CHAPTER –10 SUSTAINABLE DEVELOPMENT
Long type Answers:
10.1 Define and explain sustainable development.
Ans : In reality, all environmental problems are development problems. Many alternate development strategies have been propounded and they are being implemented without adequate environmental safeguards. In general, sustainability implies continuity of all things that are basically positive and might be thought of as broadly desirable or admirable. Some other definitions or interpretations of sustainability or sustainable development are as follows:
(1) Sustainability is the ability of an activity or development to continue in the long term without undermining that part of the environment which sustains it.
(2) Sustainable development is the development that seeks to improve the quality of human life without undermining the quality of our natural environment.
(3) Sustainability implies that human use or enjoyment of the world's natural and cultural resources should not, in overall terms, diminish or destroy them.
10.2 What r the salient features of the Brundtland Report,”Our Common Feature”?
Ans: The term Sustainable Development was coined by the World Commission on Environment and Development (WCED), headed by Dr. (Mrs.) Gro Harlem Brundtland (the then Prime Minister of Norway). In its report "Our Common Future", presented in 1987 (known as the Brundtland Report), sustainable development was defined as the "development that meets the needs of the present without compromising the ability of the future generation to meet their own needs". Sustainable development, therefore, implies protecting the environmental wealth, human capital stock, land, water and air, ecological living and non-living resources, and socioeconomic resource base.
10.3 What r the fourteen indicators for “A Better Wuality of Life” as contained in 1999 White Paper of the govt. of UK?

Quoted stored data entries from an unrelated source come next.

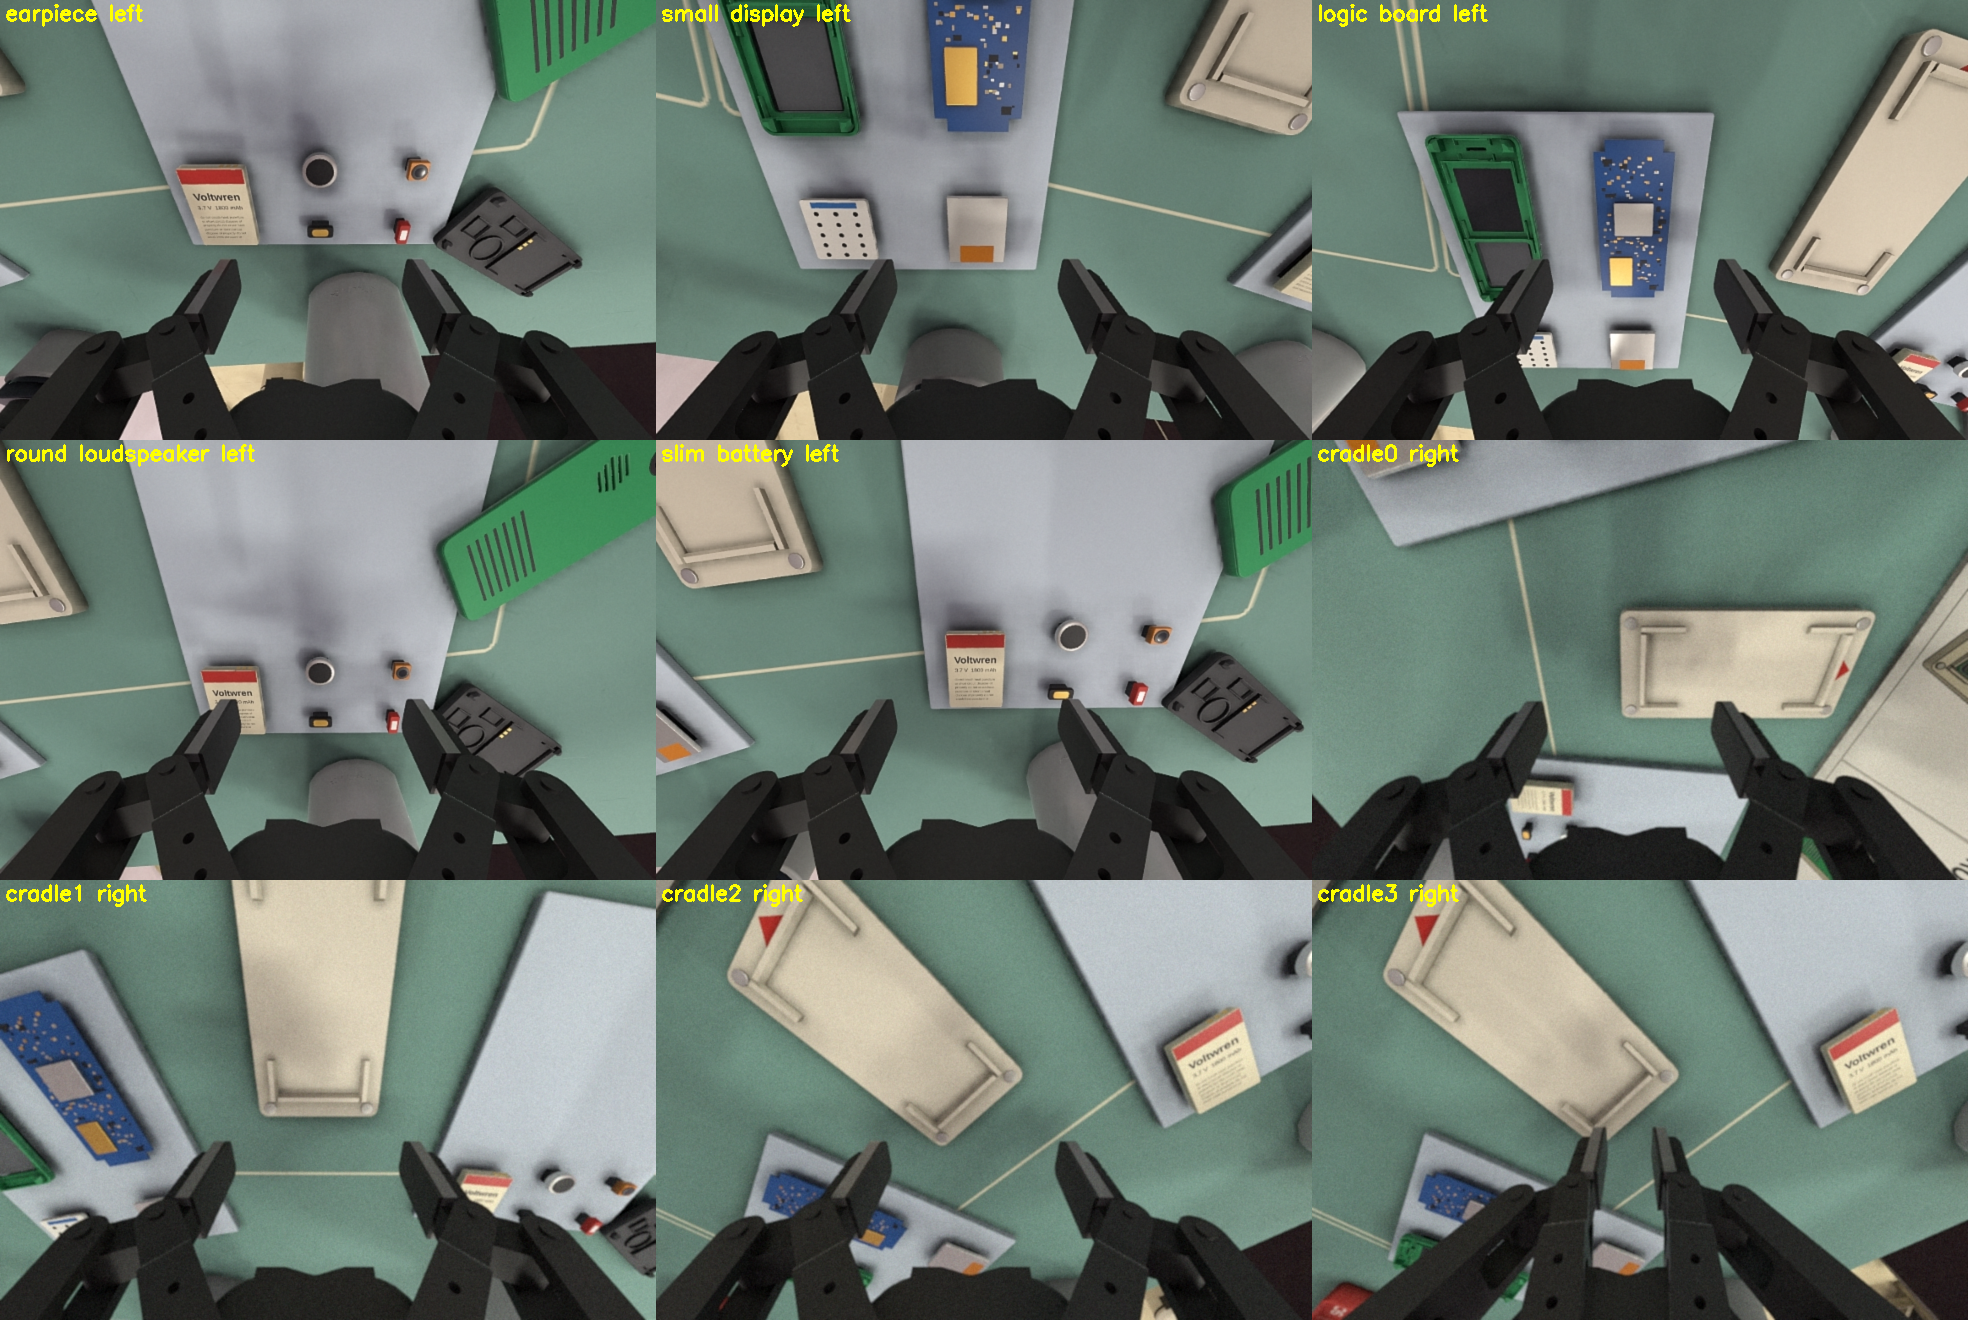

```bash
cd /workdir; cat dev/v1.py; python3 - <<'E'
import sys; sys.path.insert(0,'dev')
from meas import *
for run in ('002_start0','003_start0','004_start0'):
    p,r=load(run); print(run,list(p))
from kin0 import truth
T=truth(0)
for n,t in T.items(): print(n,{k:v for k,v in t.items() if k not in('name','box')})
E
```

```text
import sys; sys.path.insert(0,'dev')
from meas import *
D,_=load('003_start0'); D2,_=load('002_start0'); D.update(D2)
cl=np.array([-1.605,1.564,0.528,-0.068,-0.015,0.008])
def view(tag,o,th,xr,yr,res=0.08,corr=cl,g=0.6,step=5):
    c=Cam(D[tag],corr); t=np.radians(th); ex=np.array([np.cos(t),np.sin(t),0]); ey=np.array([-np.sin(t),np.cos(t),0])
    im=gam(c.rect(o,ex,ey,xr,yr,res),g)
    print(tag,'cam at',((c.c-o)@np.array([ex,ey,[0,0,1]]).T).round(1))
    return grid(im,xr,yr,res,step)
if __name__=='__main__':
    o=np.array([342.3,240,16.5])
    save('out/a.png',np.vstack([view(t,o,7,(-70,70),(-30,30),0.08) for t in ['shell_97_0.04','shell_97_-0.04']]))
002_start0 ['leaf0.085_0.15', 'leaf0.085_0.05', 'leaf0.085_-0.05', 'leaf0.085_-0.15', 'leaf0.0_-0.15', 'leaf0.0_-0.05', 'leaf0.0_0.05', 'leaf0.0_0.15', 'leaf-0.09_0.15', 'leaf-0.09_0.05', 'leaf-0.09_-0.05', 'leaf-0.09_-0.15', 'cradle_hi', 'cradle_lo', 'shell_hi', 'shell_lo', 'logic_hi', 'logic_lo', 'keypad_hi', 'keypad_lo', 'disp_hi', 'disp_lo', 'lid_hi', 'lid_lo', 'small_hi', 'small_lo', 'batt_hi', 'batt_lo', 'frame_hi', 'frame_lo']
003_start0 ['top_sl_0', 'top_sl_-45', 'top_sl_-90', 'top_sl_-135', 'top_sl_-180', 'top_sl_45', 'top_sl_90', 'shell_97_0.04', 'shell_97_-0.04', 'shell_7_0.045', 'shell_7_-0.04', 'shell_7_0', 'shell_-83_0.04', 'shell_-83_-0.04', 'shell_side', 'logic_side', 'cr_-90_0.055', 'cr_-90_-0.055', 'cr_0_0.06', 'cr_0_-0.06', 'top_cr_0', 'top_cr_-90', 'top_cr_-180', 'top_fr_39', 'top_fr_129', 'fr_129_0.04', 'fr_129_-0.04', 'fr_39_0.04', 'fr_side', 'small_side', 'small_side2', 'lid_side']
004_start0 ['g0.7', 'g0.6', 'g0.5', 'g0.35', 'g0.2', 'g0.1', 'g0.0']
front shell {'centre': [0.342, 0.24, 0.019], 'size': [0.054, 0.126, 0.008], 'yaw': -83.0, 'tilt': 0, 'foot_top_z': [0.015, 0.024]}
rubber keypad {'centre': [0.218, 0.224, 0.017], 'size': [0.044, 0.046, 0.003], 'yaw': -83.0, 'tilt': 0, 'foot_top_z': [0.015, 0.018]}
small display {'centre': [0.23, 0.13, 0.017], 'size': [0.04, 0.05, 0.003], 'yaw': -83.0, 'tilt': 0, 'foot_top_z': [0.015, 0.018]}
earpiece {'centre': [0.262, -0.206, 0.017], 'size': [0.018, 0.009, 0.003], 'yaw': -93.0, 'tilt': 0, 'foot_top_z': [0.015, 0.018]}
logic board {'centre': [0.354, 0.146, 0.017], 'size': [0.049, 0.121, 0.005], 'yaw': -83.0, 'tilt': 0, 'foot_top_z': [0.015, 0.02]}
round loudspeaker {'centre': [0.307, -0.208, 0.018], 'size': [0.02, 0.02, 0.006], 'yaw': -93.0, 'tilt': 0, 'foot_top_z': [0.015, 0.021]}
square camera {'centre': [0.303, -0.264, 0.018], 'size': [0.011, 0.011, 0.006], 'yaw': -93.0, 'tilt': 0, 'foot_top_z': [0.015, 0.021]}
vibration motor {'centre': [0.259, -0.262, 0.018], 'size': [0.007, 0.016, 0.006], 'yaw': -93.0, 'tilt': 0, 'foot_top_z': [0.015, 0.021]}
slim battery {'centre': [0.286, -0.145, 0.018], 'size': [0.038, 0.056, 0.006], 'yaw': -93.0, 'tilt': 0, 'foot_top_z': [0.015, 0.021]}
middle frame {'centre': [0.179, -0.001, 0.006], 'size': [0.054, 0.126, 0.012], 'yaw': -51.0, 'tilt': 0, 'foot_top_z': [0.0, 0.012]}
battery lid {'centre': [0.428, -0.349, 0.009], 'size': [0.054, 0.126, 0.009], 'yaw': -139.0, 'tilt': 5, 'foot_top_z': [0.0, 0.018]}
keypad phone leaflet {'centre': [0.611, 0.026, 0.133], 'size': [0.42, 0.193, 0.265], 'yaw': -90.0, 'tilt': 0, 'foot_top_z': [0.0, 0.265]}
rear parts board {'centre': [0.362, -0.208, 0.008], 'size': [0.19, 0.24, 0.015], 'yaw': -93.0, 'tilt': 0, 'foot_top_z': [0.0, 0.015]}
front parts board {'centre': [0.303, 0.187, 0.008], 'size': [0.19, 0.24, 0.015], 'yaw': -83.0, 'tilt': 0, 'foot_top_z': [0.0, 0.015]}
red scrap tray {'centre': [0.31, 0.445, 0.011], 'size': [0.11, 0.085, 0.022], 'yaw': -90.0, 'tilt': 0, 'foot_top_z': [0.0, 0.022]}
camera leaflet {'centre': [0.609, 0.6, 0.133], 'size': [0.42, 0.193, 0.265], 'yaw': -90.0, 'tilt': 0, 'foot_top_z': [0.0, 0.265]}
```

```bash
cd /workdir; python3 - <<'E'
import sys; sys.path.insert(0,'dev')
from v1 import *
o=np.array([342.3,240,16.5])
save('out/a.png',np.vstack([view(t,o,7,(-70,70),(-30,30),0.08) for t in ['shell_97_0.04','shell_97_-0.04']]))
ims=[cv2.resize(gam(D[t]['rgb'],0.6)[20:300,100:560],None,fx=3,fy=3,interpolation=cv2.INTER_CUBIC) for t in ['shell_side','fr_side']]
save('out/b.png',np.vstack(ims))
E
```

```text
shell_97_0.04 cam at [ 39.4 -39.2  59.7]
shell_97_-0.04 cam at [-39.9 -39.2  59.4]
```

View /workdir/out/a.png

Ans: (1) The total output (Gross Domestic Product).
(2) The per capita investment in private, public and business assets.
(3) The percentage of people of working age in employment.
(4) Qualifications at age 19.
(5) The percentage of people with longer expected years of healthy life.
(6) The percentage of homes judged unfit to live in.
(7) The level of crime.
(8) The per capita emissions of green-house gases.
(9) The number of days in a year with air pollution moderate or high.
(10) The condition of road traffic.
(11) The quality and quantity of readily available water.
(12) The population of wild birds.
(13) The percentage of new homes built on previously developed land.
(14) The per capita waste generation and management of waste.
10.4 Write briefly on the Technology for Sustainable Energy.
Ans: Energy problems of urbanised population : The details of energy demand clearly reflect that there is imbalance between demand and supply of energy. The demand of energy is more whereas supply is less. Demand is more because number of houses and vehicles are increasing day by day. Besides this, consumers of energy are abundant in number. We were 34.7 crores in 1951 but now we are more than 1OO crores in India. Every one nearly is having electrical appliance. The energy consumption is therefore shooting up.
10.5 Write a critical note on the Technology for Sustainable materials .
Ans: There is a global realization of the fact that single use of some of The important materials like metals, glass and paper would lead to scarcity of such materials since their feed-stocks would get exhausted. In developed countries, resource recovery is a high technology area. In many developing countries like India, however city garbage is sorted out manually for the recovery of metals, glass, plastics, paper, etc., which generate employment and materials for reuse.
The reasons for waste utilization are: (1) economic (2) environmental (3) resource conservation (4) employment generation and (5) provision of basic necessities of life.